Permalink 12:15 pm, by Christopher HOPKINS Email , 551 views

Attention Campers and YMCA / Gym Members: Is that Liability Waiver Binding?

In an early summer post, we mentioned a May 2008 decision where the Fifth DCA refused to enforce an exculpatory clause / liability waiver for a 5-year old camper. A large number of gyms, camps, and other recreation activities include the consumer signing a waiver. Is it enforceable? Perhaps this Second DCA case -- which voided the YMCA's exculpatory clause -- will be of some interest.

In Elizabeth Anne Murphy v. Young Men's Christian Association of Lake Wales, Inc., a central Florida YMCA required a member to sign an exclupatory clause before using gym equipment. We'll reprint the clause below, but essentially the drafters tried to use "user friendly" language and got burned. In one sentence, the clause suggests that the YMCA will use "reasonable precautions" but, later on, all claims for negligence are waived. See the difference? In one instance, the "reasonable precaution" sentence suggests that YMCA will, indeed, use reasonable precautions -- then and only then will they be off the hook. But, the clause then says all claims are waived, presumably even if reasonable precautions are not used.

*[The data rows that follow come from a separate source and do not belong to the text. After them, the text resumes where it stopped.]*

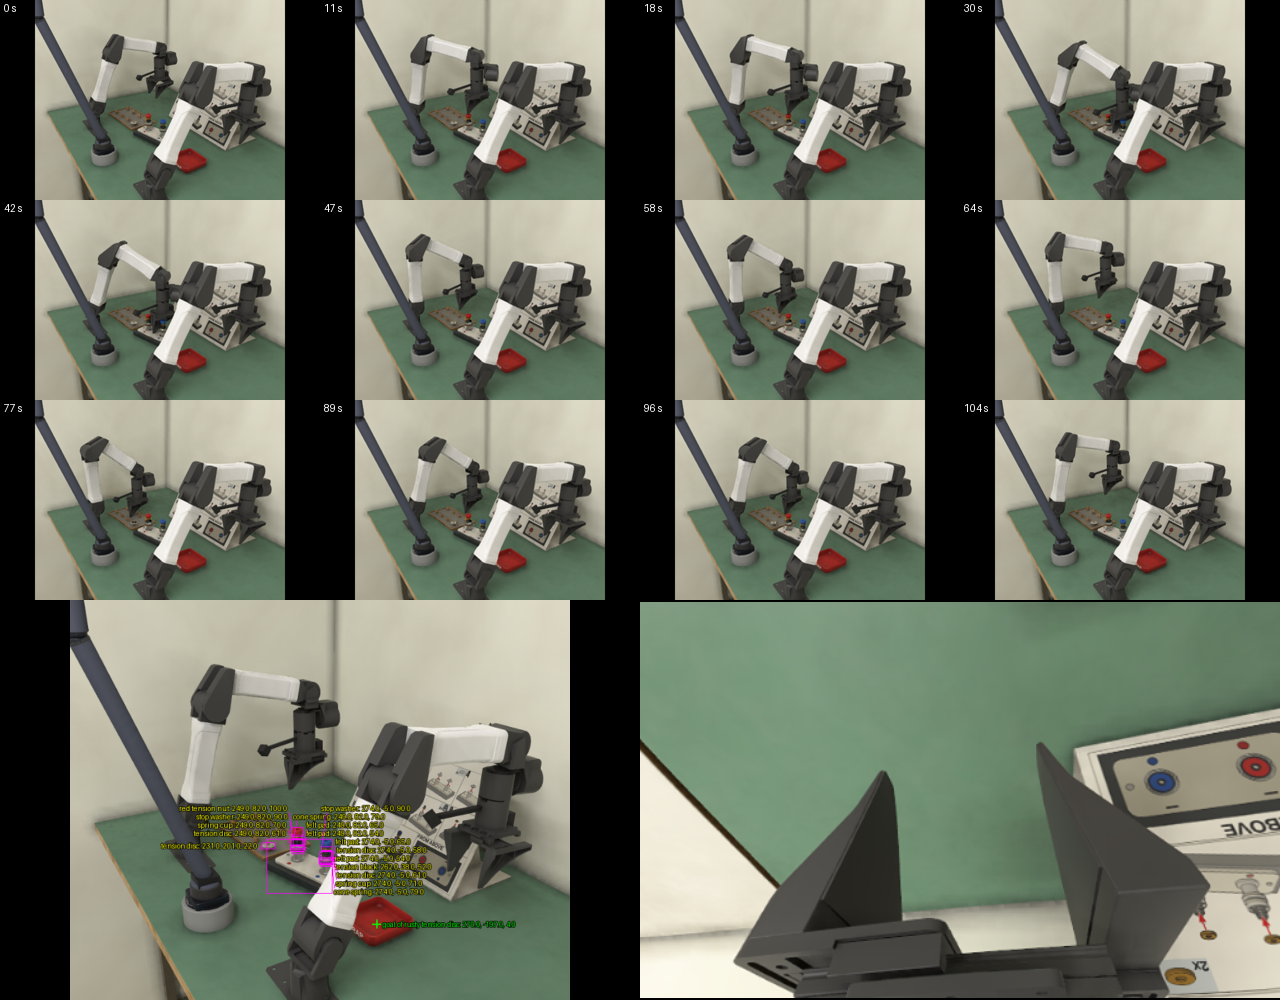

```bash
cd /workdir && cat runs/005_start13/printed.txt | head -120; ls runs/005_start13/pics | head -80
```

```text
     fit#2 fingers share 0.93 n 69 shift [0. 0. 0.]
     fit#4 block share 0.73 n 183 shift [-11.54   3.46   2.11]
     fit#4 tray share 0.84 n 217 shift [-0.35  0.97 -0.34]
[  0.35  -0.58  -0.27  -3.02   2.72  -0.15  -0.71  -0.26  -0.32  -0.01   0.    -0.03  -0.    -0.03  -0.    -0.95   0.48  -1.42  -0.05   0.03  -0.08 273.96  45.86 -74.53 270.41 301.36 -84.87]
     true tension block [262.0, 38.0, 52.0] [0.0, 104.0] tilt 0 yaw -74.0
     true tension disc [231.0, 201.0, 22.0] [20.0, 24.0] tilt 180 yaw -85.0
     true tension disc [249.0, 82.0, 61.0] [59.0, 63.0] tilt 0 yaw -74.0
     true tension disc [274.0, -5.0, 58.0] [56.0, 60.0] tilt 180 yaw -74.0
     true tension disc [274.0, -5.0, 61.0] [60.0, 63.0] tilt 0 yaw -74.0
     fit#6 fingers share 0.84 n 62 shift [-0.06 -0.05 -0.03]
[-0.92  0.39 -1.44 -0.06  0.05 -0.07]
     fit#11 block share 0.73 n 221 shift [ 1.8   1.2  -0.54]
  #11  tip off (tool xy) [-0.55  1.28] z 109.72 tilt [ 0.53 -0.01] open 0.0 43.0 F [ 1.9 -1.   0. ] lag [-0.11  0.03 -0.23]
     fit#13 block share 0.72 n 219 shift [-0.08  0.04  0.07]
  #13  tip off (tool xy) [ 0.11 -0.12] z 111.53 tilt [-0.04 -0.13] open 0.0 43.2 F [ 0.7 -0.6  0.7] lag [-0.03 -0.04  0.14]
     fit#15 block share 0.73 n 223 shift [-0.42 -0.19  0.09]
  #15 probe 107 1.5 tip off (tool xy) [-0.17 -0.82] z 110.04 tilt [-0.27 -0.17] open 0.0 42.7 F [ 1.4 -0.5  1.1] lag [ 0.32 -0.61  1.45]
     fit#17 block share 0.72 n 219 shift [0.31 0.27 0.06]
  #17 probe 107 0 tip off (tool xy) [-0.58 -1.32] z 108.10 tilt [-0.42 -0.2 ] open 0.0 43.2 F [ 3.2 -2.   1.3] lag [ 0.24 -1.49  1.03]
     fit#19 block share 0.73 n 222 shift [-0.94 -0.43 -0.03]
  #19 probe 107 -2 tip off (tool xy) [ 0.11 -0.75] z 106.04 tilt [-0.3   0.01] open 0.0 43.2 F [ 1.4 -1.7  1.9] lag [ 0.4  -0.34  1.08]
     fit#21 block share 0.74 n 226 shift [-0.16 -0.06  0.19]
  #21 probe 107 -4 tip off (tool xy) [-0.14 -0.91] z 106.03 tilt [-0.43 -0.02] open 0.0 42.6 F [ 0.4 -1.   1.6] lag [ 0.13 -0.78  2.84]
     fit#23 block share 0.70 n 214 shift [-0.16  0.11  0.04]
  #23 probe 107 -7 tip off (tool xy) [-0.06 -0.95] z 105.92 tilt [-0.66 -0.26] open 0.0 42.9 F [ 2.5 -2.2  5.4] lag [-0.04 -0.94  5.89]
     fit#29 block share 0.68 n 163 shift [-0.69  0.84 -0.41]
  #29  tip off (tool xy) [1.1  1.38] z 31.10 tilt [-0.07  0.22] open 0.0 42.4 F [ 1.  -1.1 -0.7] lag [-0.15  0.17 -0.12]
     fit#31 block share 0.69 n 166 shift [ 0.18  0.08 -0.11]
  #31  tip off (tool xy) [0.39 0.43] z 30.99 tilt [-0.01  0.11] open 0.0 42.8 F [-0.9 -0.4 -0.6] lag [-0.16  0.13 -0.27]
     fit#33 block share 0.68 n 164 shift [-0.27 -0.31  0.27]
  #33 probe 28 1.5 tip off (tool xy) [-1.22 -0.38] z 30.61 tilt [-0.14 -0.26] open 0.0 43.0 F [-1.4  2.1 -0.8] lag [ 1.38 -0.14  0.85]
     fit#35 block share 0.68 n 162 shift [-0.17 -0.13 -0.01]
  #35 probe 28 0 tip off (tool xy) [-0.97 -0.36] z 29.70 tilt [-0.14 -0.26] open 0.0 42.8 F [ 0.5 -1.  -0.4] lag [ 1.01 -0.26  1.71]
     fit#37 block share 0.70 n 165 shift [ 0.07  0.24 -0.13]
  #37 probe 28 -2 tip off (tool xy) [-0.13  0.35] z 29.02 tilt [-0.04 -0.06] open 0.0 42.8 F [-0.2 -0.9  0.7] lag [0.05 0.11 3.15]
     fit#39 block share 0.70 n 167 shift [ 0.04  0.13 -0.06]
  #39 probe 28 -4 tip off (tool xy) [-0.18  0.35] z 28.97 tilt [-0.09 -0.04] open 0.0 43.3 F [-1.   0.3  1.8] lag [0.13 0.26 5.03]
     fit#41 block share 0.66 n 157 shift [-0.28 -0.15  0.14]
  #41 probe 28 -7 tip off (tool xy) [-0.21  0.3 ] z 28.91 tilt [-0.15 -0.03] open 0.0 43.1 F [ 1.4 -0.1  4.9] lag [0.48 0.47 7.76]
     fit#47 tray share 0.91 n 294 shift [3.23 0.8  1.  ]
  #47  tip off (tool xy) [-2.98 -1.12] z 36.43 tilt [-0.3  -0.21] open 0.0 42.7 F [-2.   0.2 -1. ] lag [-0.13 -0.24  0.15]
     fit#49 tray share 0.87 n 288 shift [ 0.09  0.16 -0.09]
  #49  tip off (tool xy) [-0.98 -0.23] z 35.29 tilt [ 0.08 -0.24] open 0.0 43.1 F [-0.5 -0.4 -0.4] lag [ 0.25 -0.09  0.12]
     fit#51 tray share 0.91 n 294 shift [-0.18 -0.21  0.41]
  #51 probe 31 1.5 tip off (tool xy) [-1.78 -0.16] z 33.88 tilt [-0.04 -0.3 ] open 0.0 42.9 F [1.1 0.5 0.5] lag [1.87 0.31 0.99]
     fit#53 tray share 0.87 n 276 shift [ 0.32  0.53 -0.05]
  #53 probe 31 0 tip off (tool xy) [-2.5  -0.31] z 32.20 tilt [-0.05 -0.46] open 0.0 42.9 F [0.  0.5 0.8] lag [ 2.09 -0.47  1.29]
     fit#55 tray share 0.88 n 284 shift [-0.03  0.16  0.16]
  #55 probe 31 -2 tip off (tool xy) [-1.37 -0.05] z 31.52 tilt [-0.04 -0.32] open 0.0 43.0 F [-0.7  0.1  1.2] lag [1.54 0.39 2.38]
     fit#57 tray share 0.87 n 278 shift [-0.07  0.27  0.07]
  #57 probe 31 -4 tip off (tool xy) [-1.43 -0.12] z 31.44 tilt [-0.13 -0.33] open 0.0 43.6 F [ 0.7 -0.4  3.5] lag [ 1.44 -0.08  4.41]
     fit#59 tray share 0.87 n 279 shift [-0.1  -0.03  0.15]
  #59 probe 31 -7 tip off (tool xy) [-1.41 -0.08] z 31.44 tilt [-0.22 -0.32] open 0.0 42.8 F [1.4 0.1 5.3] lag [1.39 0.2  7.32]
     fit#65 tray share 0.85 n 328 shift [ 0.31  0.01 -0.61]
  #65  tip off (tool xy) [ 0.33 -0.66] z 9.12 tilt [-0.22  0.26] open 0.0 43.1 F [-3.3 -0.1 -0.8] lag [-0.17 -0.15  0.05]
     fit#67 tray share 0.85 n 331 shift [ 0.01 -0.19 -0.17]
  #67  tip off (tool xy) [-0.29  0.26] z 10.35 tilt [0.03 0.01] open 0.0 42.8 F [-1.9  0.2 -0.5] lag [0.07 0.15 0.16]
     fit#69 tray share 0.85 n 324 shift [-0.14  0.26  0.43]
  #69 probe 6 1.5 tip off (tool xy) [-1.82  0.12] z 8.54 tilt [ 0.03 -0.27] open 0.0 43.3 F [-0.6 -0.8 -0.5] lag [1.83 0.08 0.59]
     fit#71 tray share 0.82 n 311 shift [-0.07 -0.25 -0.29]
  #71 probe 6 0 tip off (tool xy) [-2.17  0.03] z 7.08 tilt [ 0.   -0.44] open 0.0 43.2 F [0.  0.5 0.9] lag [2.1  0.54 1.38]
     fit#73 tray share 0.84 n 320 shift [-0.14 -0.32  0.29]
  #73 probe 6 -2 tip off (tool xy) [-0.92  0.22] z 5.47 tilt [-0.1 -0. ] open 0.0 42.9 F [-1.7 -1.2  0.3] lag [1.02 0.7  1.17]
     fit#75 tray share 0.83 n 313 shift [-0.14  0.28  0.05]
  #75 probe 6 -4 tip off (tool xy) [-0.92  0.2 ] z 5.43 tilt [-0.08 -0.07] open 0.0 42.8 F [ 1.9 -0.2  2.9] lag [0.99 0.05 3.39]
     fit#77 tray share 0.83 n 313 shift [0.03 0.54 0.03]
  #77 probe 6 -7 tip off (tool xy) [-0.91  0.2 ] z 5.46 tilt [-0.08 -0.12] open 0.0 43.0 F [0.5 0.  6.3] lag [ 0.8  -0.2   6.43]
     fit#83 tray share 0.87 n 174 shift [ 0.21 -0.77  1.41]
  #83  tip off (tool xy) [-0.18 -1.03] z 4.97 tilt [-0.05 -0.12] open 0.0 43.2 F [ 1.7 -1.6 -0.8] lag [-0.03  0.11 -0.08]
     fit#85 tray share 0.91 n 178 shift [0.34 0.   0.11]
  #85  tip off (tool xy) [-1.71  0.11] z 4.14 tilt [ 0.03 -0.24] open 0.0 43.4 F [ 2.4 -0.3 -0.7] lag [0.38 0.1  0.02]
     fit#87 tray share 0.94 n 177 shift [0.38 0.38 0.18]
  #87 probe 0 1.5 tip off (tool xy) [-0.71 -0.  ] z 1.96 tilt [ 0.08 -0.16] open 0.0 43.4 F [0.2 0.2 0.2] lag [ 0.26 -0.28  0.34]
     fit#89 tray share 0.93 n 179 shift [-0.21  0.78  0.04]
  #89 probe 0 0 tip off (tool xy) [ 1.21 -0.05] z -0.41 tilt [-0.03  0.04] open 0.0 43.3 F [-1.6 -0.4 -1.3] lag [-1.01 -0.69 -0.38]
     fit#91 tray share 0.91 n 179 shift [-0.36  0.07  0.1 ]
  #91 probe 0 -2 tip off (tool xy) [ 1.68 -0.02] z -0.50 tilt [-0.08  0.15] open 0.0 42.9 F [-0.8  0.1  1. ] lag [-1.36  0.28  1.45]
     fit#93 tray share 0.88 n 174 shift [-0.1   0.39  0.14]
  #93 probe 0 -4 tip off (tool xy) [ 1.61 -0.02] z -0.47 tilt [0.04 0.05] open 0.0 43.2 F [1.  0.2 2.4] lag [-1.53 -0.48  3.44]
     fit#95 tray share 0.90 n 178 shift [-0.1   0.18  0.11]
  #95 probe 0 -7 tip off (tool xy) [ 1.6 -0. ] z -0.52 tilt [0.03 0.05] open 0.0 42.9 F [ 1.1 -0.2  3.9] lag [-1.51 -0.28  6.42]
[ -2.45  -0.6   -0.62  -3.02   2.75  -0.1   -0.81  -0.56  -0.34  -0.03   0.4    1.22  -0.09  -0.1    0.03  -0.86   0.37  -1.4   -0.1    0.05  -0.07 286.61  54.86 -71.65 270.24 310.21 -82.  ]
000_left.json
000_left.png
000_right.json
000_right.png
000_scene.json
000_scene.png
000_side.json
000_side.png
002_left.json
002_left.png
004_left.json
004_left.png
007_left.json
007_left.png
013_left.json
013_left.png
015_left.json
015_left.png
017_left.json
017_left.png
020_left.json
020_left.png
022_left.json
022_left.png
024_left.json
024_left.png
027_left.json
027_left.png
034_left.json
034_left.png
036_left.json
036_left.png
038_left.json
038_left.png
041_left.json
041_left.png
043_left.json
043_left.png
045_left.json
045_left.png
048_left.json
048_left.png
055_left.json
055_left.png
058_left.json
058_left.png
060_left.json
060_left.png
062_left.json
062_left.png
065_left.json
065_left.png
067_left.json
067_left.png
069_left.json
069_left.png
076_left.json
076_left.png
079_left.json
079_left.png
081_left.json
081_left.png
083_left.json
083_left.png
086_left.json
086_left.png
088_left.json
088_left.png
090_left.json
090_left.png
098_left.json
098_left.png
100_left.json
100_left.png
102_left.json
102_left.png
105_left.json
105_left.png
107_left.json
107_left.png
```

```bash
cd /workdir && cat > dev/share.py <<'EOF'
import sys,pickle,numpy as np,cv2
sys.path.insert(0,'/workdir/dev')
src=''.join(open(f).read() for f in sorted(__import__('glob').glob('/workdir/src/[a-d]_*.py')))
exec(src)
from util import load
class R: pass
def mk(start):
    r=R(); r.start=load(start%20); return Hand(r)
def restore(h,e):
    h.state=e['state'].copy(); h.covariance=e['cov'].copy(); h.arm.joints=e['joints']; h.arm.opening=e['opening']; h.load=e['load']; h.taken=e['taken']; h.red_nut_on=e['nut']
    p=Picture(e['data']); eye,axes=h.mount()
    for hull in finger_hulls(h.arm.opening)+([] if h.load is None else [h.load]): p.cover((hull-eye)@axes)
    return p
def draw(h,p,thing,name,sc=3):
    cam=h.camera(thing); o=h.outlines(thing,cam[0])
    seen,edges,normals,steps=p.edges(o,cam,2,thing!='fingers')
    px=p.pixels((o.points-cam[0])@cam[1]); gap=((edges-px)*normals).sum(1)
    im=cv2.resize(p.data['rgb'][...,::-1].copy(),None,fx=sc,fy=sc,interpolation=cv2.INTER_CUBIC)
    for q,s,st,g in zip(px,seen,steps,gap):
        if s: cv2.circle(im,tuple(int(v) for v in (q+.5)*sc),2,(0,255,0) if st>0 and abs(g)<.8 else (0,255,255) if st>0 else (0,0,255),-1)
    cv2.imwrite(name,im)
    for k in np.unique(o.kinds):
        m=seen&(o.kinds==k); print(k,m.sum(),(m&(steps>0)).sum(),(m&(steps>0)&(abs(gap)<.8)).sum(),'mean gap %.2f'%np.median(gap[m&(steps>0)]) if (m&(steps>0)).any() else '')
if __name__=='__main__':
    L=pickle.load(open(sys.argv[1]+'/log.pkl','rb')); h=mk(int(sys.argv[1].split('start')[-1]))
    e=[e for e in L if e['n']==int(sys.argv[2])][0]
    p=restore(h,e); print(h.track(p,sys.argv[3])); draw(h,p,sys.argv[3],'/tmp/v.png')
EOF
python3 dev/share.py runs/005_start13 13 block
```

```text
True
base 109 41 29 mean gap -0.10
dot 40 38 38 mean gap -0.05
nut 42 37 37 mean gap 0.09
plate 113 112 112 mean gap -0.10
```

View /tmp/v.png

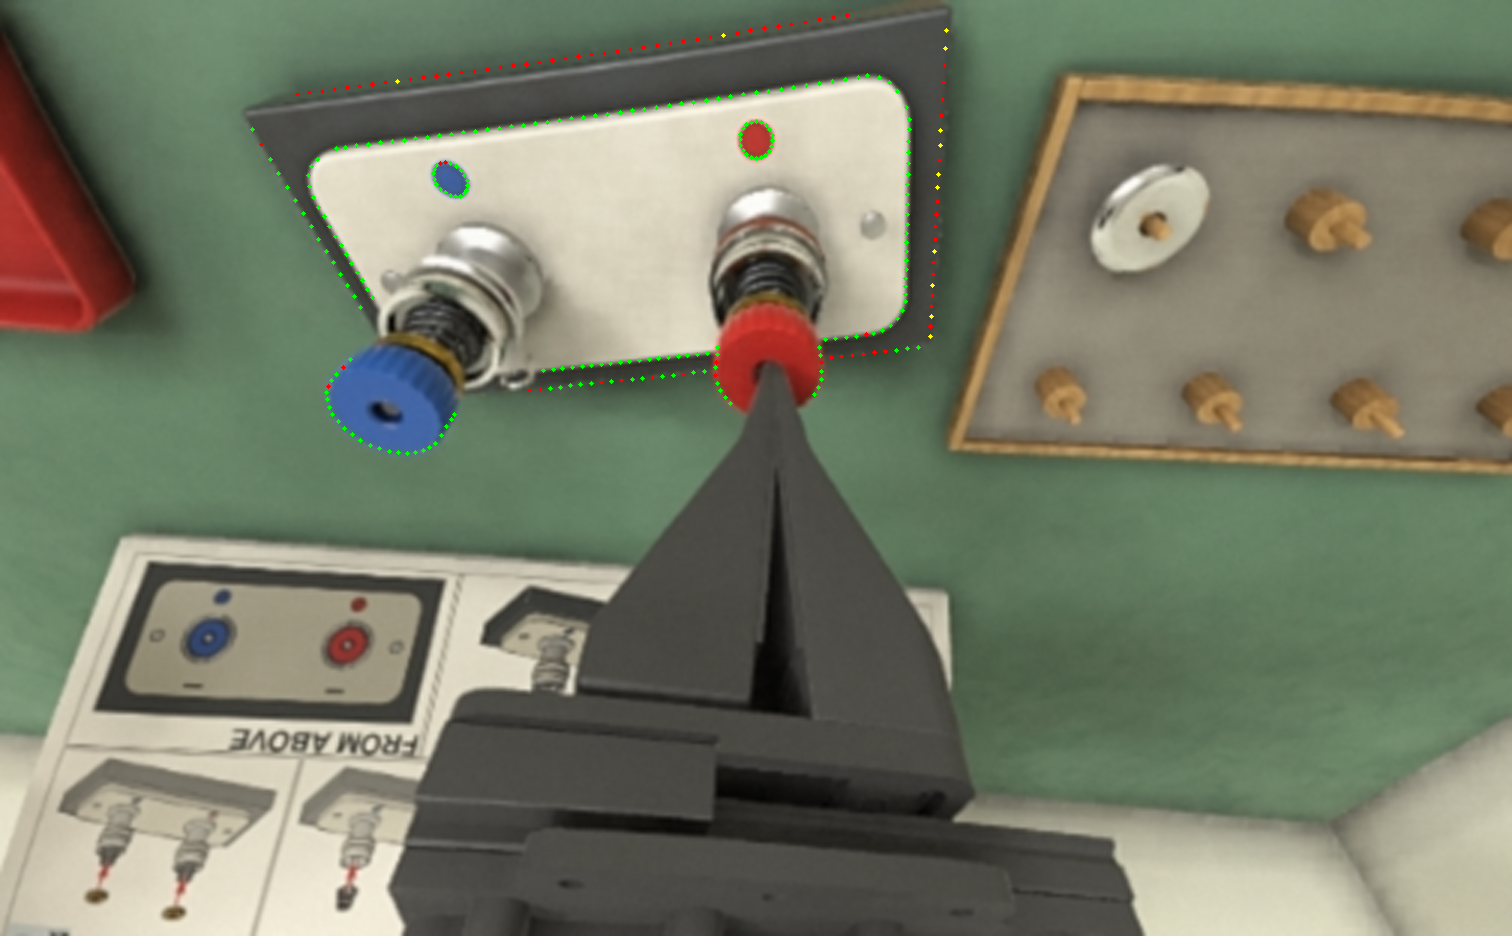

Read the clause below and make up your own mind. Quite frankly, it seems splitting hairs but, alas, that is the lesson of these cases. ANY suggestion of the slightest mulitple equivocation or multiple interpretation is going to unwind an exculpatory clause. Indeed, the provision below may be simply too long. That many words leads to the communication of a lot of ideas, some of which can be construed as being in conflict. Bottom line, exculpatory clauses need to be clear. Reference to "reasonable precautions" may be its un-doing. Best to be short and emphasized, right above the signature block.

The 2nd DCA (Canady, Whatley, Salcines) cited an old Third DCA (Miami area) case involving a camp liability waiver. That provision is included below. Quick test, was it enforced?

CLAUSE FROM OLDER CAMP CASE:

"It is further agreed that reasonable precautions will be taken by Camp to assure the safety and good health of said boy/girl but that Camp is not to be held liable in the event of injury, illness or death of said boy/girl, and the undersigned does fully release the Camp and any and all persons concerned therewith, for any such liability."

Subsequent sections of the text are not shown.